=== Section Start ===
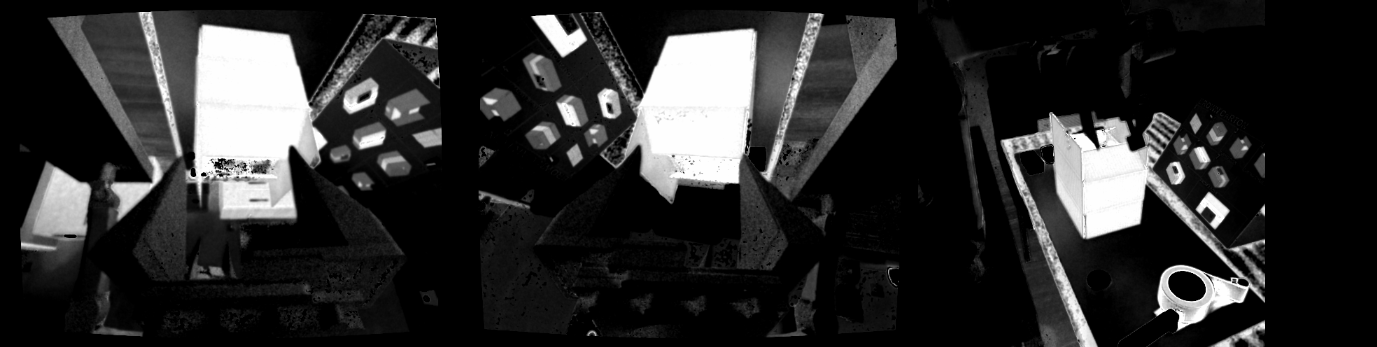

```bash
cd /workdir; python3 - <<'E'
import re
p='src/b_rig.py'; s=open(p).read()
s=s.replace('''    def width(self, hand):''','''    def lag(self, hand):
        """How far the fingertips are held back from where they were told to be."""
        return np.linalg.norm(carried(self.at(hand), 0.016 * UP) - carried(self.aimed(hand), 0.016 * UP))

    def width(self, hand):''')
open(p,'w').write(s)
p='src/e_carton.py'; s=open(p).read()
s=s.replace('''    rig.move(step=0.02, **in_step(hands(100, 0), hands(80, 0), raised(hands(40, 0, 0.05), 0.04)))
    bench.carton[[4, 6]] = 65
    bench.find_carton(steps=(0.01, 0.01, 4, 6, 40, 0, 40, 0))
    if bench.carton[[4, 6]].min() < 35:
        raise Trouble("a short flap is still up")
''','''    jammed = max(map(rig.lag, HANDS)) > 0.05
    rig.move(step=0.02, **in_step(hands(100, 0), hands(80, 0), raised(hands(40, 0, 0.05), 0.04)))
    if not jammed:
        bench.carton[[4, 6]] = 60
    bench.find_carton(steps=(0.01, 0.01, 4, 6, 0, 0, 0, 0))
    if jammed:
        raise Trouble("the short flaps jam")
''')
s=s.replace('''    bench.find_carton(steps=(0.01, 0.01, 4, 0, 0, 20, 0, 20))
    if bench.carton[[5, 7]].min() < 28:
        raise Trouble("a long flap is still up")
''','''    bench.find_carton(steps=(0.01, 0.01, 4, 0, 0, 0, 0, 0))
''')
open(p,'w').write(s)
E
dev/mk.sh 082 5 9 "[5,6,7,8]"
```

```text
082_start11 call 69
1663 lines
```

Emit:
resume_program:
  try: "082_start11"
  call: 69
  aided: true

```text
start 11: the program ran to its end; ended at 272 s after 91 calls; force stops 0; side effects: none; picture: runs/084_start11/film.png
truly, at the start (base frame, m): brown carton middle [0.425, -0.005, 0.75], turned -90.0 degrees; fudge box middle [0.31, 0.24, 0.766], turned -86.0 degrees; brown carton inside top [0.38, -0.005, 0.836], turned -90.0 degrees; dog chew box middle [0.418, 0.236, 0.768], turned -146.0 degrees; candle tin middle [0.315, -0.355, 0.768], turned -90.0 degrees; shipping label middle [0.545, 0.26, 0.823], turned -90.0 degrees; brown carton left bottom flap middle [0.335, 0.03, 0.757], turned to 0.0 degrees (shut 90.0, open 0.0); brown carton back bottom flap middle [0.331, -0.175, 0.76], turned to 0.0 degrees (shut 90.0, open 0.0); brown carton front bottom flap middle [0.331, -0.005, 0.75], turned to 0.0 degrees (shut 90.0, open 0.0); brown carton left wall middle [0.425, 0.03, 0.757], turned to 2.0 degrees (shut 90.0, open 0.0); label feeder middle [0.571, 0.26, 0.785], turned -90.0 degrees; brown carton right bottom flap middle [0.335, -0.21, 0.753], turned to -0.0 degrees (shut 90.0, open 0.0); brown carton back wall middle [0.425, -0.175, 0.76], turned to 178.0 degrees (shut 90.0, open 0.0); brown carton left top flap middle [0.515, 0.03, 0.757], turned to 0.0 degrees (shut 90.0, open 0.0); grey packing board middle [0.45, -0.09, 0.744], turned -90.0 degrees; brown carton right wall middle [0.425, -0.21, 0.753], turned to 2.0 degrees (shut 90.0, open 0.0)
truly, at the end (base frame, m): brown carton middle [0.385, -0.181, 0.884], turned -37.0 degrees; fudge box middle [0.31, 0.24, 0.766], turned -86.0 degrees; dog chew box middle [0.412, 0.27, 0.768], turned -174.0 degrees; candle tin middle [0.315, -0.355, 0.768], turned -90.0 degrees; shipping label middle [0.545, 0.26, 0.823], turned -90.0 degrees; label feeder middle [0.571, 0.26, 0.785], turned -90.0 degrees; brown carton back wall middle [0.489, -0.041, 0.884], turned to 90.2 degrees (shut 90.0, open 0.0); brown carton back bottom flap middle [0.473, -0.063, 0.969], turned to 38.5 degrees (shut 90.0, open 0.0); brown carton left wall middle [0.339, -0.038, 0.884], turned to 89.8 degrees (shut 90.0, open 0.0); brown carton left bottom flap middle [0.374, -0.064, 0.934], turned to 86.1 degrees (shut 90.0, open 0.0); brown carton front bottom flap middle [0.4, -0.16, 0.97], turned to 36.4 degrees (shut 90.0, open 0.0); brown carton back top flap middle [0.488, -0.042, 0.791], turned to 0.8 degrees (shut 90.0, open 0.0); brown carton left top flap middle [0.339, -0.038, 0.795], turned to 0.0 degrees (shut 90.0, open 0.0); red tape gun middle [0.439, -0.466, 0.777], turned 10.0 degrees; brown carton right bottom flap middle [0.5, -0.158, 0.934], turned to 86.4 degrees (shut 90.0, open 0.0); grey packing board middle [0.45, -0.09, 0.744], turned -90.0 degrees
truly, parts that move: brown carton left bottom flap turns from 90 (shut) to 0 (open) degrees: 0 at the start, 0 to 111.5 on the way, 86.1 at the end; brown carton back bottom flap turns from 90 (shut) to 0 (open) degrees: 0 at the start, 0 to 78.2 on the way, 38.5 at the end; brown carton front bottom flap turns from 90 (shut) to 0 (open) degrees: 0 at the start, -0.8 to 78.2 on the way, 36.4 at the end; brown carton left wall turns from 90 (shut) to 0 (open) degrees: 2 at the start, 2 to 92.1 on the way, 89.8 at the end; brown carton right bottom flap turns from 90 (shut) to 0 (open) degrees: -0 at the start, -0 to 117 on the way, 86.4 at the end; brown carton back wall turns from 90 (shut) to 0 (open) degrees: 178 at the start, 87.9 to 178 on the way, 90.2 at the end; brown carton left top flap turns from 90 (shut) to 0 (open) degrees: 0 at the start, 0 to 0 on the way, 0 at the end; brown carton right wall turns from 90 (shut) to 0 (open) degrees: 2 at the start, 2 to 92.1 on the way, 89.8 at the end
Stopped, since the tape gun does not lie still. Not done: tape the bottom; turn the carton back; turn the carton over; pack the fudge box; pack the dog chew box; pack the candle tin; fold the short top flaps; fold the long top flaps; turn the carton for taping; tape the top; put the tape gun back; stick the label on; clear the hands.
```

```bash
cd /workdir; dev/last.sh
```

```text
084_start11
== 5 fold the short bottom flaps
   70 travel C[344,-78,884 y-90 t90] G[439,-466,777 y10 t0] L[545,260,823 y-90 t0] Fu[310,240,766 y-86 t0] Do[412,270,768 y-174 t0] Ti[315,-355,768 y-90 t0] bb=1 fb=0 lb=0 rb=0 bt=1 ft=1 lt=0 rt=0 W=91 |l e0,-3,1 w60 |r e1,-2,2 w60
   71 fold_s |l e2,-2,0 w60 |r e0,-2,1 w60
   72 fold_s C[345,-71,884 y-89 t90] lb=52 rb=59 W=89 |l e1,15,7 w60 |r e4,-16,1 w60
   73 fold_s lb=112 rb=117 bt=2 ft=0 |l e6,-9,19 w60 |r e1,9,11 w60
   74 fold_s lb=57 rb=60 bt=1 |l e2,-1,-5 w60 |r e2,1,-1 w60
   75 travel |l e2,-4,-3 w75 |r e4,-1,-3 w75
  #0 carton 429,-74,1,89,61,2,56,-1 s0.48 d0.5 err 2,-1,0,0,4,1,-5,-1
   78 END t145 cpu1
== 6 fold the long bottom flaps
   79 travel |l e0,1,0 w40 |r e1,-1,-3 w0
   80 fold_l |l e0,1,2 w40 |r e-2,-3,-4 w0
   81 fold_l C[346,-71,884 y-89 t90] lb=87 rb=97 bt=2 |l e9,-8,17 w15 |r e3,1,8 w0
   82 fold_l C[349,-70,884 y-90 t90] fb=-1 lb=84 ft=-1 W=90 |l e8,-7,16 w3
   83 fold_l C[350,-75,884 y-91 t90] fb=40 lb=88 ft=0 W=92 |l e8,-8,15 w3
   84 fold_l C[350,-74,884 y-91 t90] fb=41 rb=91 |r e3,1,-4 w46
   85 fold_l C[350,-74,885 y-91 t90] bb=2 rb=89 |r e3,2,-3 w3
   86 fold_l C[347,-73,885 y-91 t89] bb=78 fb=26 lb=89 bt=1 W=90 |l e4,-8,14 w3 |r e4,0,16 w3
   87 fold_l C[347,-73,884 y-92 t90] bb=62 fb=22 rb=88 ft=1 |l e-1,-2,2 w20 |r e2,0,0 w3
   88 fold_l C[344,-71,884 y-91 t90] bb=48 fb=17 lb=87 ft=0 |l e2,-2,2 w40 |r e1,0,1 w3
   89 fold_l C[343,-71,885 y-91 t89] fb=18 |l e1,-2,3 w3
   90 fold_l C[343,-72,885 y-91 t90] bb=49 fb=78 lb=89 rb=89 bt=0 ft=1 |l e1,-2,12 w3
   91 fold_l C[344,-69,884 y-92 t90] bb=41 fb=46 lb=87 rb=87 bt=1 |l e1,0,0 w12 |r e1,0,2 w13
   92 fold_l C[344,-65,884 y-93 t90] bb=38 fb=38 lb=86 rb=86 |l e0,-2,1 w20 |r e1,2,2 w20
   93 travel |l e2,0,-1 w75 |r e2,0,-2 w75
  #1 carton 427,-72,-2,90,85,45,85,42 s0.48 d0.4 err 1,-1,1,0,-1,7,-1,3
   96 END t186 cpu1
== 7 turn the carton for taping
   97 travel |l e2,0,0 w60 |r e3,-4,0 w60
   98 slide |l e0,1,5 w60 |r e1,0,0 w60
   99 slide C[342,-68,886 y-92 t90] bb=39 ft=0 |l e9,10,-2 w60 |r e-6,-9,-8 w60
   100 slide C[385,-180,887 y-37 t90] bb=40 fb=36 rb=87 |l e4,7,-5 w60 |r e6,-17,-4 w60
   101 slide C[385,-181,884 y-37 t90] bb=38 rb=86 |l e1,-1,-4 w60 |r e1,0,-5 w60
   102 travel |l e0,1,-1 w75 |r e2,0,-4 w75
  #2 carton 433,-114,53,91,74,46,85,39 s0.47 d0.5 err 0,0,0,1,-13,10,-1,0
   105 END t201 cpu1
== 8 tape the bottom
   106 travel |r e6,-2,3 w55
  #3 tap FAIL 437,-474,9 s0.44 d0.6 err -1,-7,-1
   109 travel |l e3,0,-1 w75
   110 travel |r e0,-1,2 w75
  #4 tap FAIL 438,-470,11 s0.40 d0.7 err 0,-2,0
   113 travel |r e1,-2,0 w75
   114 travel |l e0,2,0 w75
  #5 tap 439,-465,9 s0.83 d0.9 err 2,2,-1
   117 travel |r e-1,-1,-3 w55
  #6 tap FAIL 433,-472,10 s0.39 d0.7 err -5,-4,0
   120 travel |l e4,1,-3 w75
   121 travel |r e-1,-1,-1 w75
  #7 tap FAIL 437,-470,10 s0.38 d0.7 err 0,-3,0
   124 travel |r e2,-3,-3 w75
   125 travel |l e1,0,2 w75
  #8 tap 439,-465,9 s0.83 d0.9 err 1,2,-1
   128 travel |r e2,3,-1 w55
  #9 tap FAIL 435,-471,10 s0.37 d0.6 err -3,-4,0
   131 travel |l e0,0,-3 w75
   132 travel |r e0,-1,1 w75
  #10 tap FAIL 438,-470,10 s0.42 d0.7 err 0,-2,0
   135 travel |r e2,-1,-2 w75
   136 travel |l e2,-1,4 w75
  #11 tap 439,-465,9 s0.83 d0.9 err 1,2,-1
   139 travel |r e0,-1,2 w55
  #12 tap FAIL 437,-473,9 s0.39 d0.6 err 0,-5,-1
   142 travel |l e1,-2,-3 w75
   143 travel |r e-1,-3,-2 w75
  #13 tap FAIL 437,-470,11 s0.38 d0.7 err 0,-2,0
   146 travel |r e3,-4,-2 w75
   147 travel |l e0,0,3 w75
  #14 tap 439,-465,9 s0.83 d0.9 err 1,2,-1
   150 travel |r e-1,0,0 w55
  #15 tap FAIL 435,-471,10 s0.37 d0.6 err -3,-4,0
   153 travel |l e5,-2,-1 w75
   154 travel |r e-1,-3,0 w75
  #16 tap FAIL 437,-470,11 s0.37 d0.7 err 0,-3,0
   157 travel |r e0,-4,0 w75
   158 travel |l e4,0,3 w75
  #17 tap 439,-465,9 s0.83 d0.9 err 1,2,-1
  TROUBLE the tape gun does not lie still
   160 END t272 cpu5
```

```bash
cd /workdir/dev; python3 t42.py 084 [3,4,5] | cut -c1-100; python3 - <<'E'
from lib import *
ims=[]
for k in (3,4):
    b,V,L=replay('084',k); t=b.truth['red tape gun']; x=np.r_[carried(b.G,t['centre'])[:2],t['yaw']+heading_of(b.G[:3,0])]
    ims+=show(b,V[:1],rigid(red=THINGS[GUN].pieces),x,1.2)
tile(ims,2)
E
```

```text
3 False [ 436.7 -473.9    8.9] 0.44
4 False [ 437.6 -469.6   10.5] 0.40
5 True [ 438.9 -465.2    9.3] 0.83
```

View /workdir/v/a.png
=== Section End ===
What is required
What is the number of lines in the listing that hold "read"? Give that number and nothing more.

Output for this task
2